The Russians developed them despite a treaty that neither them or us would develop a supersonic cruise missile.

Starting this year the RAF is going to have its first Mach 4 air to air missile - the Meteor - and the US Navy is earmarked to begin carrying the AIM-120D sometime in 2016/17 with the aim of having them on all carrier battle groups sometime around 2020. The Meteor is going to be used by several NATO air forces - the UK, Swedes, Germans, Italians and a few others. Of course, it then takes them to train crews in the use of both missiles and to make them a standard.
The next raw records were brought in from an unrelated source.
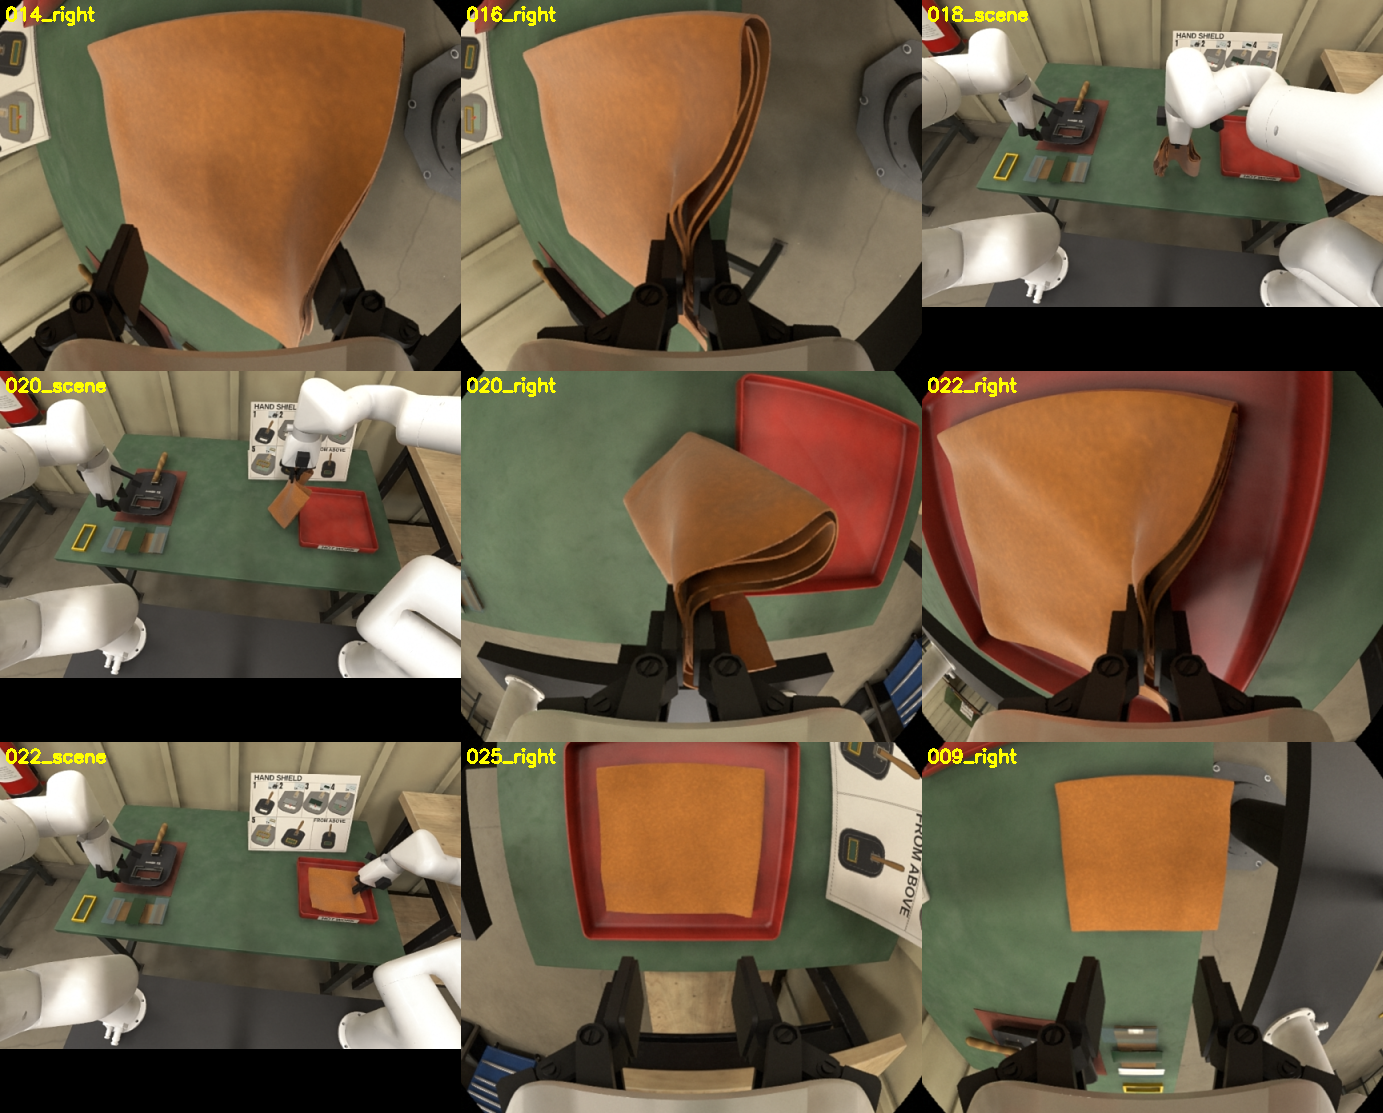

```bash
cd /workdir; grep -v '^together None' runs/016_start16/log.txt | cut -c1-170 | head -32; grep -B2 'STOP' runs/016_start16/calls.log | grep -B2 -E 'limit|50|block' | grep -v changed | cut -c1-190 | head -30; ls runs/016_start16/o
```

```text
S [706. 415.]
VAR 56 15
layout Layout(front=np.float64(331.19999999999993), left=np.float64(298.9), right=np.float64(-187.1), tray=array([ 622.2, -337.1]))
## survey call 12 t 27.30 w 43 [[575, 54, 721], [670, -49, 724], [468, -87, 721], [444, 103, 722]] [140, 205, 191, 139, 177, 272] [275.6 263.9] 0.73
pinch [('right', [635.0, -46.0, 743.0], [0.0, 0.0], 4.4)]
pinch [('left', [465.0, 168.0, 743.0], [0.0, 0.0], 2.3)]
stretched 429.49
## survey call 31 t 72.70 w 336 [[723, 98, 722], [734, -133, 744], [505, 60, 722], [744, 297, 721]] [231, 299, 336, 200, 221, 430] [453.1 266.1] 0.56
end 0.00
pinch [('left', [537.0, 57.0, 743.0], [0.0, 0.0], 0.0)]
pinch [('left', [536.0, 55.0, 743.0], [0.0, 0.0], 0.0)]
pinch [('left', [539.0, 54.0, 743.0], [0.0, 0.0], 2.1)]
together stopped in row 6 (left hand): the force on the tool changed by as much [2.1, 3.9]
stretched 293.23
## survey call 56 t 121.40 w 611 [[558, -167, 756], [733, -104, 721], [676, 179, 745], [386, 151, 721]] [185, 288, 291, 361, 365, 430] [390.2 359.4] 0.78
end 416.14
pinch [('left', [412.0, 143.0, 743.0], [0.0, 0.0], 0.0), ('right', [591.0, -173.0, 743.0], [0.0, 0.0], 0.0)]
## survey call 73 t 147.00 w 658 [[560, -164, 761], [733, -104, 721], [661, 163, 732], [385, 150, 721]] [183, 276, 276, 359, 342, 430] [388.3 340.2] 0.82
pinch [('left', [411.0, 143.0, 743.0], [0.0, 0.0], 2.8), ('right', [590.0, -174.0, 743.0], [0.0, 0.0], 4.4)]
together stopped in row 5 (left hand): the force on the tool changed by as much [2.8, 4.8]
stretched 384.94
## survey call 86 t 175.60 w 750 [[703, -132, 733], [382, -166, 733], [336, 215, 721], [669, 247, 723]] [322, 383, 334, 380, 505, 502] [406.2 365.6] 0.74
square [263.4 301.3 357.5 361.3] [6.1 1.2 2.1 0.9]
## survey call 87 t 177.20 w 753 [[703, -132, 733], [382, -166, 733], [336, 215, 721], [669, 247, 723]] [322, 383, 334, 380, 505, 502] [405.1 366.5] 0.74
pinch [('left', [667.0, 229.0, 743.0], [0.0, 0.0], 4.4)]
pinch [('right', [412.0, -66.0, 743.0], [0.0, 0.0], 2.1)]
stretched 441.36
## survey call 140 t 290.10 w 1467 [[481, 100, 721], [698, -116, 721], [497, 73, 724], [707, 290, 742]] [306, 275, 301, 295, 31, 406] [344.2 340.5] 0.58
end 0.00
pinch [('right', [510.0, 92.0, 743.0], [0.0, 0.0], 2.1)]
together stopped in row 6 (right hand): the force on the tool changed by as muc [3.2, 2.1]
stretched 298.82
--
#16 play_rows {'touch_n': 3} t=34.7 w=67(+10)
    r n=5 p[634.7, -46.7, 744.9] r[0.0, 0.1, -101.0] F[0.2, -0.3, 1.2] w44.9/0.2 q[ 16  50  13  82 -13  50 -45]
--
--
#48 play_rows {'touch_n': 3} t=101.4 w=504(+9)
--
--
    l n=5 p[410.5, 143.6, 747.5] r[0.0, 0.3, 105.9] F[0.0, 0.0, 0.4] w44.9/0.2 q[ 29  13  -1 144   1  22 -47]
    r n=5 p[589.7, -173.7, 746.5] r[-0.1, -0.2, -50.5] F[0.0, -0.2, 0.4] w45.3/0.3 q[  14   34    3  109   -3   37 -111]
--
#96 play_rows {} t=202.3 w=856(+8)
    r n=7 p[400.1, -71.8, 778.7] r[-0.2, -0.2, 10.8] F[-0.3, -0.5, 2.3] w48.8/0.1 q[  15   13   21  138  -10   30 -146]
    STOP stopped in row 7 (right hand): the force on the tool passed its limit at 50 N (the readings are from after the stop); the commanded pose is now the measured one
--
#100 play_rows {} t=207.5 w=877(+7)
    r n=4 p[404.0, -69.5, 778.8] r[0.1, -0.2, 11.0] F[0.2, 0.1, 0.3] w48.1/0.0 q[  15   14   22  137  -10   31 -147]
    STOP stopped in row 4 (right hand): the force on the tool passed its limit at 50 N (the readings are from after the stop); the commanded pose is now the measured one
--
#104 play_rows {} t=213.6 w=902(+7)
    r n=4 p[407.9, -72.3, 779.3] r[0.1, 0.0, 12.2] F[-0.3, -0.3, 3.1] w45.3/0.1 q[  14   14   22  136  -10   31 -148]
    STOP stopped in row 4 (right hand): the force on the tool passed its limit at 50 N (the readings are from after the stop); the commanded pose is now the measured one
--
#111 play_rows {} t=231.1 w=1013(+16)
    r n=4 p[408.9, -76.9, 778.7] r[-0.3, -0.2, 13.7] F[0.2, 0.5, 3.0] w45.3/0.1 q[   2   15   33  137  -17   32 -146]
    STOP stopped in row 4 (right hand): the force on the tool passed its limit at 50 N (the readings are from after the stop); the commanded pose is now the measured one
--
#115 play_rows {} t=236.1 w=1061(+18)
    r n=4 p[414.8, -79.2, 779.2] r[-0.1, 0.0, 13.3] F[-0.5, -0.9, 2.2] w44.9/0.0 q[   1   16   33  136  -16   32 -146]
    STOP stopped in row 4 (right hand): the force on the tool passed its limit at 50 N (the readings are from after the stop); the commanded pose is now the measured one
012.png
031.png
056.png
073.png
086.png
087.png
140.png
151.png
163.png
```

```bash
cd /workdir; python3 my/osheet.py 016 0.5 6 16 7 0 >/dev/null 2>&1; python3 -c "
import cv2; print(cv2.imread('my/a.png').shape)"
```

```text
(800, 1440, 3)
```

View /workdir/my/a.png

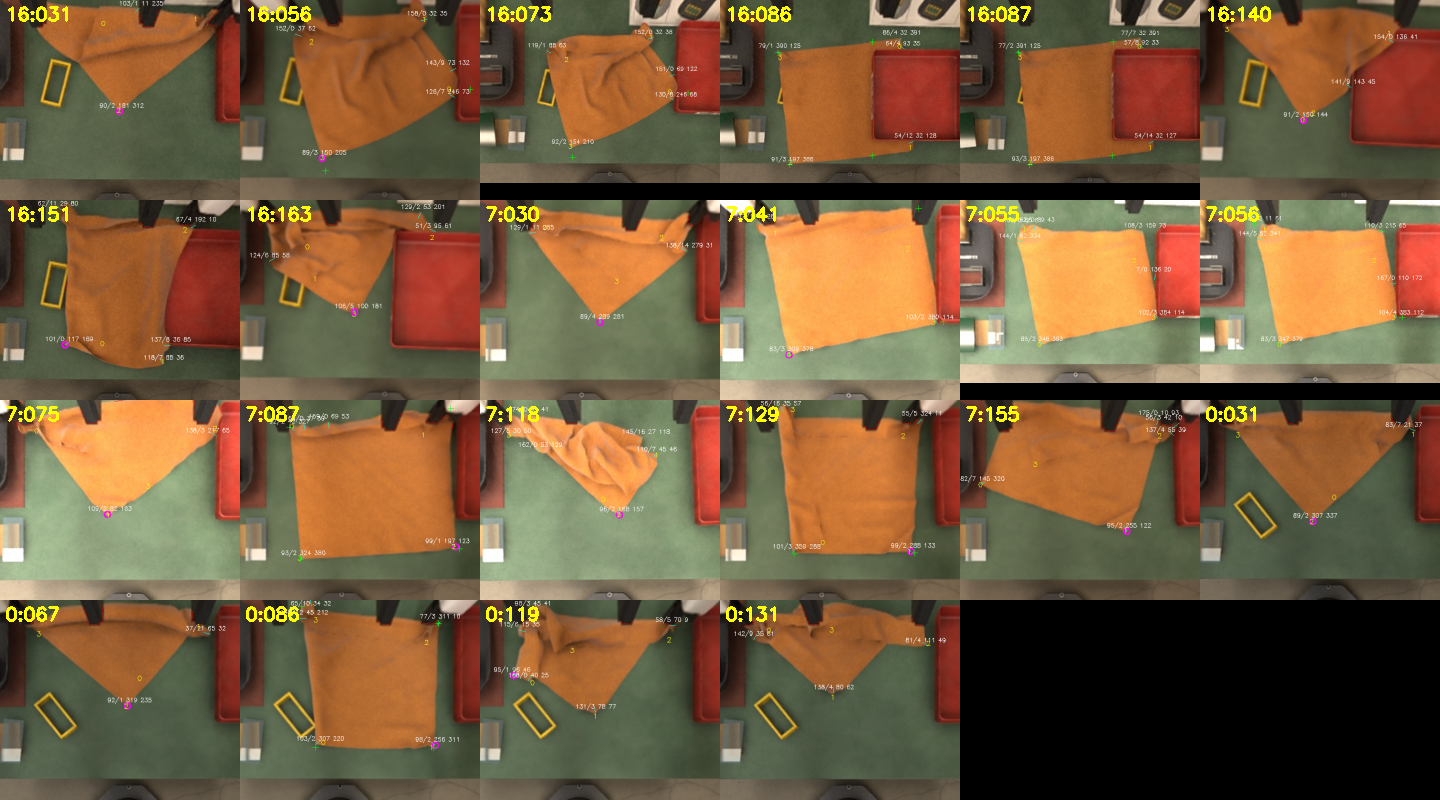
In other words, we don't, as yet, have anything that can shoot down the Russian cruise missiles. Nothing. It is a HUGE hole in Western defences. The best hope we have is that one of our fighters detects the Bear preparing to launch and they take it out - can you imagine that responsibility? Then imagine having to make that decision in a matter of seconds whilst the MIG-31s escorting the Bears do a roll and lock their weapons on you.

Thankfully - really thankfully - the UK forced through the Meteor development over the AIM-120D and contnued to fund it when other Nato countries - mainly the Germans - pulled out of it briefly.

As one of these Bear bombers can sit somewhere in the Atlantic and fire missiles simultaneously on both Western Euopean cities and on North American cities they are, despite the age of the bombers, a real and serious threat. Several such armed bombers flying around the Atlantic and Pacific can seriously tie up NATO and Japanese fighters in monitoring them.

Finally, a Bear launching such a missile over the English Channel could take out London and Paris within a matter of minutes.

I hope our flyboys and flybirls don't have to ring up Downing Street for orders if they detect one of these Bears powering up the nukes.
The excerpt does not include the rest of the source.